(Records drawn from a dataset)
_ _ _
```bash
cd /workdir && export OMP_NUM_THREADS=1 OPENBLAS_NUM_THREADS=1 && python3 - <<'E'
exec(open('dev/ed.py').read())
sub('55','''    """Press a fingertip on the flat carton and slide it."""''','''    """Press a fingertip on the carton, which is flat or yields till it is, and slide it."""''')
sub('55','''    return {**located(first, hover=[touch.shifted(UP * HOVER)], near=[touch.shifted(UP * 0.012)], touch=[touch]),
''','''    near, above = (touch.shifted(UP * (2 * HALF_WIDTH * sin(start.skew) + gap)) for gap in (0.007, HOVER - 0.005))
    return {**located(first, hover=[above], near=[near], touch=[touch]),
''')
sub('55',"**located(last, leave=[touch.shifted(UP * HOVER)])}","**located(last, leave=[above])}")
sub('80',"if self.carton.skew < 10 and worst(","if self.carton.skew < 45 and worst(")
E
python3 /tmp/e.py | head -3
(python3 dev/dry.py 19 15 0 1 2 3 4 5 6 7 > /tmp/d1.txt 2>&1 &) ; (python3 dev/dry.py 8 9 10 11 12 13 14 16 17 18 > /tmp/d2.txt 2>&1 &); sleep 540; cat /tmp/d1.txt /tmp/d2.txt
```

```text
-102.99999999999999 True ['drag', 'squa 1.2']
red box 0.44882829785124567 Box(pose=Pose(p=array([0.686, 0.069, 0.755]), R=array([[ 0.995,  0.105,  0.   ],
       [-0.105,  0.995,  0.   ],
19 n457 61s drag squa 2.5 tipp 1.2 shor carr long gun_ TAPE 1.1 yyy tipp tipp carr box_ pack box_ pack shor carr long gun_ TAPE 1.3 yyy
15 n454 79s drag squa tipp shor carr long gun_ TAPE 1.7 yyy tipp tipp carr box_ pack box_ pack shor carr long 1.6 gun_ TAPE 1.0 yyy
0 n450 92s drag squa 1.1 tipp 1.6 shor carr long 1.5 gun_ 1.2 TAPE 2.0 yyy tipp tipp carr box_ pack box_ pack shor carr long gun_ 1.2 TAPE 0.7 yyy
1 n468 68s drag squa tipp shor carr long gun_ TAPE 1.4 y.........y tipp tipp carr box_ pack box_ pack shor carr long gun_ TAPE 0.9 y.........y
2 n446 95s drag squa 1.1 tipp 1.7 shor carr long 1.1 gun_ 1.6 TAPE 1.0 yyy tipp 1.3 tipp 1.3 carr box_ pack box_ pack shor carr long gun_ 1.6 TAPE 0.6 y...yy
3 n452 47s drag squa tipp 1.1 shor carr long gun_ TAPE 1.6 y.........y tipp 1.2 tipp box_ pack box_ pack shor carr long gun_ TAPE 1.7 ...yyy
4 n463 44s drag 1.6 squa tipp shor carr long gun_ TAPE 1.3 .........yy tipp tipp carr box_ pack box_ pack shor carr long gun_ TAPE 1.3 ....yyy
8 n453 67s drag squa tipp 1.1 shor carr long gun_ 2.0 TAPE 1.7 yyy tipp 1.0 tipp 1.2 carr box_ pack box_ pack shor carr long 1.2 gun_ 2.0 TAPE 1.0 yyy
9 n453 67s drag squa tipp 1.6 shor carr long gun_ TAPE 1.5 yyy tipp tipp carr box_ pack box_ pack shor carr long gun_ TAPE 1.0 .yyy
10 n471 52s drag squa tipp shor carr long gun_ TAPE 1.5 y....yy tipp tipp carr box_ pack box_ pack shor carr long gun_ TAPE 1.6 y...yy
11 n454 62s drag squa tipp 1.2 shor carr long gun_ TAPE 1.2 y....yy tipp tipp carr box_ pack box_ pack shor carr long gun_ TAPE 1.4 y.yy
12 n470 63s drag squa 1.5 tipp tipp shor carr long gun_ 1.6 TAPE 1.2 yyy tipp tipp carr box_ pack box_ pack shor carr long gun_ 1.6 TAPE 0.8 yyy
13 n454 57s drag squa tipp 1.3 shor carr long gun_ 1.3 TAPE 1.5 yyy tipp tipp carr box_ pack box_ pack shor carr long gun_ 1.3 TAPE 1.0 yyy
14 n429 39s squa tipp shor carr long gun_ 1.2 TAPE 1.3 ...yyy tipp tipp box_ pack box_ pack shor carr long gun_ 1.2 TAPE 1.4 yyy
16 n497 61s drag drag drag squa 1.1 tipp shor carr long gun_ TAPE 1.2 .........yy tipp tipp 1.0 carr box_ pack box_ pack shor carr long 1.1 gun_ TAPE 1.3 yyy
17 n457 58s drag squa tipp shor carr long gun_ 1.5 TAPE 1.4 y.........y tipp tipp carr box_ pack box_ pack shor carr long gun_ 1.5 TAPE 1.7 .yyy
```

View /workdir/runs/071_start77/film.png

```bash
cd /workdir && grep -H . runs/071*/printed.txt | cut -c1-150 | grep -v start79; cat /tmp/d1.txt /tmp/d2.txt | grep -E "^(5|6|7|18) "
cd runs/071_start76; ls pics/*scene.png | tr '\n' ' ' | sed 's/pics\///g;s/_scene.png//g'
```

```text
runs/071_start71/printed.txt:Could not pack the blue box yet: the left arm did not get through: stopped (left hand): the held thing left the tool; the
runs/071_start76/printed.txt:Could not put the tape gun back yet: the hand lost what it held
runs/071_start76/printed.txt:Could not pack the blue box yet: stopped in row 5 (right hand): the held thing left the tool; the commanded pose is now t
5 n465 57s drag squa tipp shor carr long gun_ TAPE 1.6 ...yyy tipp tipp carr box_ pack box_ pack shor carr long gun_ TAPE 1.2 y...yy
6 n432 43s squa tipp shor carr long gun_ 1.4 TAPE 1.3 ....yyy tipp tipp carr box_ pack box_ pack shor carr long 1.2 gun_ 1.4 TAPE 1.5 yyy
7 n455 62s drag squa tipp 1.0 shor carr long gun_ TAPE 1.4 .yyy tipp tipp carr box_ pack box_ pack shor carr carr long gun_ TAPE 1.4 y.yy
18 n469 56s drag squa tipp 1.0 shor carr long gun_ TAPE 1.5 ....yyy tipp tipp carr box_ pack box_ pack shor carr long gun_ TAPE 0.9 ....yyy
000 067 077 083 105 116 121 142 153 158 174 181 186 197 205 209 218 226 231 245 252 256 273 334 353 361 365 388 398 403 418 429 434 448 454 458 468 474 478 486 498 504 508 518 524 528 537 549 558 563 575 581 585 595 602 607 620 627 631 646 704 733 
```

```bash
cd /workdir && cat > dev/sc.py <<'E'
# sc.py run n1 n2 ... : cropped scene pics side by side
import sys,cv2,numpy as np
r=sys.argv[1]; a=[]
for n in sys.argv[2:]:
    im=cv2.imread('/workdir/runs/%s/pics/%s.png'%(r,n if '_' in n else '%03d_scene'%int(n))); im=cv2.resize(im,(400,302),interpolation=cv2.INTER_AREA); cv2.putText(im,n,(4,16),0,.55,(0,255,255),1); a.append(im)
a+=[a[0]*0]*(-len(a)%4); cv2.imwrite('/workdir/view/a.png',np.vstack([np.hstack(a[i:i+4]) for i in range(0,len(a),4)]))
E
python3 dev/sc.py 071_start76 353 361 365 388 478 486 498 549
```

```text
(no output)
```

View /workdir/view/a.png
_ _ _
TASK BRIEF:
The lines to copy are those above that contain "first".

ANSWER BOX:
sub('55','''    return {**located(first, hover=[touch.shifted(UP * HOVER)], near=[touch.shifted(UP * 0.012)], touch=[touch]),
    return {**located(first, hover=[above], near=[near], touch=[touch]),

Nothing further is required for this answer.